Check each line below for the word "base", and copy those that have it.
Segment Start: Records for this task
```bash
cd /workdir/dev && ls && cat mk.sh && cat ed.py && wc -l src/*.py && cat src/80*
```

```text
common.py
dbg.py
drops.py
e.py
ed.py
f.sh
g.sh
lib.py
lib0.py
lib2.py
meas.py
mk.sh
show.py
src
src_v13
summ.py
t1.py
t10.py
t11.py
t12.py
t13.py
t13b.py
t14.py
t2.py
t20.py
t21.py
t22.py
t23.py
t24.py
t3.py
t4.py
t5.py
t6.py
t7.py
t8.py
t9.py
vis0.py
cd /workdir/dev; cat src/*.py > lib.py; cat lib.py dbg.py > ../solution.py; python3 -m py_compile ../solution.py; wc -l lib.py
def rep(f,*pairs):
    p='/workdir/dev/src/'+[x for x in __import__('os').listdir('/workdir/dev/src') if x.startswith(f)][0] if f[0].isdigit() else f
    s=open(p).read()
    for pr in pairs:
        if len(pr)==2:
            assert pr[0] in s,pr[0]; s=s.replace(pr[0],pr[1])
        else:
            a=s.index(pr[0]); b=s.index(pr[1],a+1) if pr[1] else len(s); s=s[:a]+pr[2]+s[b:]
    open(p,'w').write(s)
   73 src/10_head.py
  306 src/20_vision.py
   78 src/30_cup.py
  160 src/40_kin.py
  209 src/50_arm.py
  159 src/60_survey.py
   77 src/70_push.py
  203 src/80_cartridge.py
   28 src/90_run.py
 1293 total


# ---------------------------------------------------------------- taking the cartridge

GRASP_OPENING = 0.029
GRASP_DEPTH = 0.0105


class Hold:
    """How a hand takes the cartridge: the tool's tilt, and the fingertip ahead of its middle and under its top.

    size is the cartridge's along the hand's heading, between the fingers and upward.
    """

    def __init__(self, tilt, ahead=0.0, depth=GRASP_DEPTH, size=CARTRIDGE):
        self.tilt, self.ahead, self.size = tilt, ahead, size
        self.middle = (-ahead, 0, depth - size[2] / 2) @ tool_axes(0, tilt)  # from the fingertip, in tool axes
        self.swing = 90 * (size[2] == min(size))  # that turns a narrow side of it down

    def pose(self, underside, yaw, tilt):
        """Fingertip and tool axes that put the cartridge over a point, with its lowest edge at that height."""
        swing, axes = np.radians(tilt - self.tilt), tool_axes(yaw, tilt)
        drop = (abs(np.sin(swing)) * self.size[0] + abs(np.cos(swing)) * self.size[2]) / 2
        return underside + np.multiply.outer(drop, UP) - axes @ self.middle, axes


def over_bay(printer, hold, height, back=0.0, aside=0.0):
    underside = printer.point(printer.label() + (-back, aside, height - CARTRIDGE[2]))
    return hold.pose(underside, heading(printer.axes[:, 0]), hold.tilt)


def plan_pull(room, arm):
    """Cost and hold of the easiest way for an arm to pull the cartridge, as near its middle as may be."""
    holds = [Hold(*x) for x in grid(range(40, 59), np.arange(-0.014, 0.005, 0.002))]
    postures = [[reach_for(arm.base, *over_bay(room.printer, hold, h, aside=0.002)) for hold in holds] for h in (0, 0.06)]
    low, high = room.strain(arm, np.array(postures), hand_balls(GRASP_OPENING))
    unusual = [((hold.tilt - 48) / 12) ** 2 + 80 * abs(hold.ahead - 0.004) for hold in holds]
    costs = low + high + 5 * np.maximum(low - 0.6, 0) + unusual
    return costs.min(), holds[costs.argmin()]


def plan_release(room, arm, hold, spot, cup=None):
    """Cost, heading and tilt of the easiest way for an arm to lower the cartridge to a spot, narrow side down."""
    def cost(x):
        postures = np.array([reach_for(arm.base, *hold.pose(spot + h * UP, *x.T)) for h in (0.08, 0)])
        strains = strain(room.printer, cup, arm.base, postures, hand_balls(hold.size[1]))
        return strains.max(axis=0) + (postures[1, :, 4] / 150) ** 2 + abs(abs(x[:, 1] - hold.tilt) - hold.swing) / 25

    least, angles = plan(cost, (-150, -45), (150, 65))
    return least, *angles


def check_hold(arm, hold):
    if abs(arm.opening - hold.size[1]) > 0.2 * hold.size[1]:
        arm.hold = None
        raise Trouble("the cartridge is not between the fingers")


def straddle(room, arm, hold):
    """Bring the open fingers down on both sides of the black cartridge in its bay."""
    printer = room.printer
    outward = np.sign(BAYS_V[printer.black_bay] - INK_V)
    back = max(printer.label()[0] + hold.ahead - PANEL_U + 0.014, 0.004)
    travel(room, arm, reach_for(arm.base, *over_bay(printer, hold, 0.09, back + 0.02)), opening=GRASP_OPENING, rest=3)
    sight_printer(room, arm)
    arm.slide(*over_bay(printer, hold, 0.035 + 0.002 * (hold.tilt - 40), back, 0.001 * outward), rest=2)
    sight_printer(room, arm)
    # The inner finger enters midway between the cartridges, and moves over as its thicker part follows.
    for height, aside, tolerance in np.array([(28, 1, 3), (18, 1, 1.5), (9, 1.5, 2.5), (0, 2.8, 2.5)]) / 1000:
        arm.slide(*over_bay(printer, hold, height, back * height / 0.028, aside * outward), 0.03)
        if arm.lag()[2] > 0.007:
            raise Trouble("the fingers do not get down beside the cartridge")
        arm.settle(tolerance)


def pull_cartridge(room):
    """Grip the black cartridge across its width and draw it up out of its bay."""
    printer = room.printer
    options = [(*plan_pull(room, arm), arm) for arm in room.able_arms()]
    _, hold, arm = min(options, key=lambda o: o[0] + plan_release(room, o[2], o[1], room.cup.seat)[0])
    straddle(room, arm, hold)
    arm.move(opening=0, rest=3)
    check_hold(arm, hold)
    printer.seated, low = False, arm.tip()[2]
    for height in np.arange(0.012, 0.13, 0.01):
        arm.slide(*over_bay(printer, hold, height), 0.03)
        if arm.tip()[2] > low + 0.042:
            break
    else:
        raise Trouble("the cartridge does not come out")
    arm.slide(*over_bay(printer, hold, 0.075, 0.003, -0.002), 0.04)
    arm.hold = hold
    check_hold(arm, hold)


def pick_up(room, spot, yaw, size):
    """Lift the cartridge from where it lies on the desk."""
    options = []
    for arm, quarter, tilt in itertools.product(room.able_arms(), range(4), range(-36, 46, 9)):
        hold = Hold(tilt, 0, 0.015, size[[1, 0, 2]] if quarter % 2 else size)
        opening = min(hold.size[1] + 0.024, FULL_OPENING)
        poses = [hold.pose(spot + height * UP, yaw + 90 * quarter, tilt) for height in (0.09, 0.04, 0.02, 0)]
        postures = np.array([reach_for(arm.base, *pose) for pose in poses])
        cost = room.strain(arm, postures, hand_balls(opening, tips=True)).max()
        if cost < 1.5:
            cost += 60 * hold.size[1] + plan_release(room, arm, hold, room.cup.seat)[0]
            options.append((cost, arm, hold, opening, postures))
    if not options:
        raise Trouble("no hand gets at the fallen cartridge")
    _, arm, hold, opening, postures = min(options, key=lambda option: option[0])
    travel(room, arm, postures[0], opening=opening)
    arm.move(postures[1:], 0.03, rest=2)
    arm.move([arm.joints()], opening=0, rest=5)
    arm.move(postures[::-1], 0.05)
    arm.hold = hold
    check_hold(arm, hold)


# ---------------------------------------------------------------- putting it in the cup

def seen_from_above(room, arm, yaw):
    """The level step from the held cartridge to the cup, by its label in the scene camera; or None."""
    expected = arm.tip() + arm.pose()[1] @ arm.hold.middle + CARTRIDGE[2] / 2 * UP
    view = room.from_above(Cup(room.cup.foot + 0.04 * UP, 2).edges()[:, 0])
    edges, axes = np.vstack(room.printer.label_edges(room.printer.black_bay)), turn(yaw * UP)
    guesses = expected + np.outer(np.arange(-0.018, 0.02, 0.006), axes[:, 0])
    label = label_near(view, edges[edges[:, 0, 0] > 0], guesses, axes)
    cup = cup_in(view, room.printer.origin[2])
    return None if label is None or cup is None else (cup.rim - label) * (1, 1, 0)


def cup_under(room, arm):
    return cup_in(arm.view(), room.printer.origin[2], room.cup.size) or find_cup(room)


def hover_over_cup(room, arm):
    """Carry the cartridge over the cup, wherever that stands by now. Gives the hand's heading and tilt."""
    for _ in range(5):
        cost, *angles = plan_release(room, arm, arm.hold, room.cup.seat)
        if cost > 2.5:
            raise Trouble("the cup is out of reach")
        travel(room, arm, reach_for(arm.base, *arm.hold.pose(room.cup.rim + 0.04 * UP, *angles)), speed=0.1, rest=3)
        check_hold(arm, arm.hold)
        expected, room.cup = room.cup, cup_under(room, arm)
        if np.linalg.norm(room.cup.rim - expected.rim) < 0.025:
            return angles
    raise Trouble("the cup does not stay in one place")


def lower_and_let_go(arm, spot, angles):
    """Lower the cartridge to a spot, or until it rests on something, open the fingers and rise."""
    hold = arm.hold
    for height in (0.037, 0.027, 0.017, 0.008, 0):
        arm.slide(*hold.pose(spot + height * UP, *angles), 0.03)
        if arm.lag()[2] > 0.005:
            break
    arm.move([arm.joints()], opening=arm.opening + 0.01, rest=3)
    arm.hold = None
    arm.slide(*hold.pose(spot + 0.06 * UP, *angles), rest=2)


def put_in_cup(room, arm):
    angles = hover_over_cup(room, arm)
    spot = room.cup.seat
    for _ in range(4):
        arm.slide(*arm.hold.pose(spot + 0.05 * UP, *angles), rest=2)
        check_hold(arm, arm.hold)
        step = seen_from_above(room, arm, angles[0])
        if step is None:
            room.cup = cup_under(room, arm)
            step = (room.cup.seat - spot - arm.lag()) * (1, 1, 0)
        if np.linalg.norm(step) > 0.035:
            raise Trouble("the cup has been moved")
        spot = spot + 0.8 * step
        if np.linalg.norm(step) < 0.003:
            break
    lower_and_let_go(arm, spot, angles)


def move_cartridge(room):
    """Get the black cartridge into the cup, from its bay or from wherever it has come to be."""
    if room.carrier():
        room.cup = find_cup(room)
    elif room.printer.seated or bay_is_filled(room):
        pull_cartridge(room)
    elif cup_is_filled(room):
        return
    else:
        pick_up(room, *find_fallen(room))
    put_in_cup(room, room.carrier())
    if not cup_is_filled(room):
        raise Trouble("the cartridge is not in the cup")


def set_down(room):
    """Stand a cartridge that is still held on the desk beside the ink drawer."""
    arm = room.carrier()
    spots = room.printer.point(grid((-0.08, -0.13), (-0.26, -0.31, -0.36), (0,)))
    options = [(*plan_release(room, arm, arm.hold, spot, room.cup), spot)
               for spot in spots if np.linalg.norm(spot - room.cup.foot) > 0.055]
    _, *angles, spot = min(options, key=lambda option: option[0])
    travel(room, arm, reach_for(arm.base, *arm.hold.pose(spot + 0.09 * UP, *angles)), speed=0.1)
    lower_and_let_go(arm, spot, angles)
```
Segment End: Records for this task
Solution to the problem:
    postures = [[reach_for(arm.base, *over_bay(room.printer, hold, h, aside=0.002)) for hold in holds] for h in (0, 0.06)]
        postures = np.array([reach_for(arm.base, *hold.pose(spot + h * UP, *x.T)) for h in (0.08, 0)])
        strains = strain(room.printer, cup, arm.base, postures, hand_balls(hold.size[1]))
    travel(room, arm, reach_for(arm.base, *over_bay(printer, hold, 0.09, back + 0.02)), opening=GRASP_OPENING, rest=3)
        postures = np.array([reach_for(arm.base, *pose) for pose in poses])
        travel(room, arm, reach_for(arm.base, *arm.hold.pose(room.cup.rim + 0.04 * UP, *angles)), speed=0.1, rest=3)
    travel(room, arm, reach_for(arm.base, *arm.hold.pose(spot + 0.09 * UP, *angles)), speed=0.1)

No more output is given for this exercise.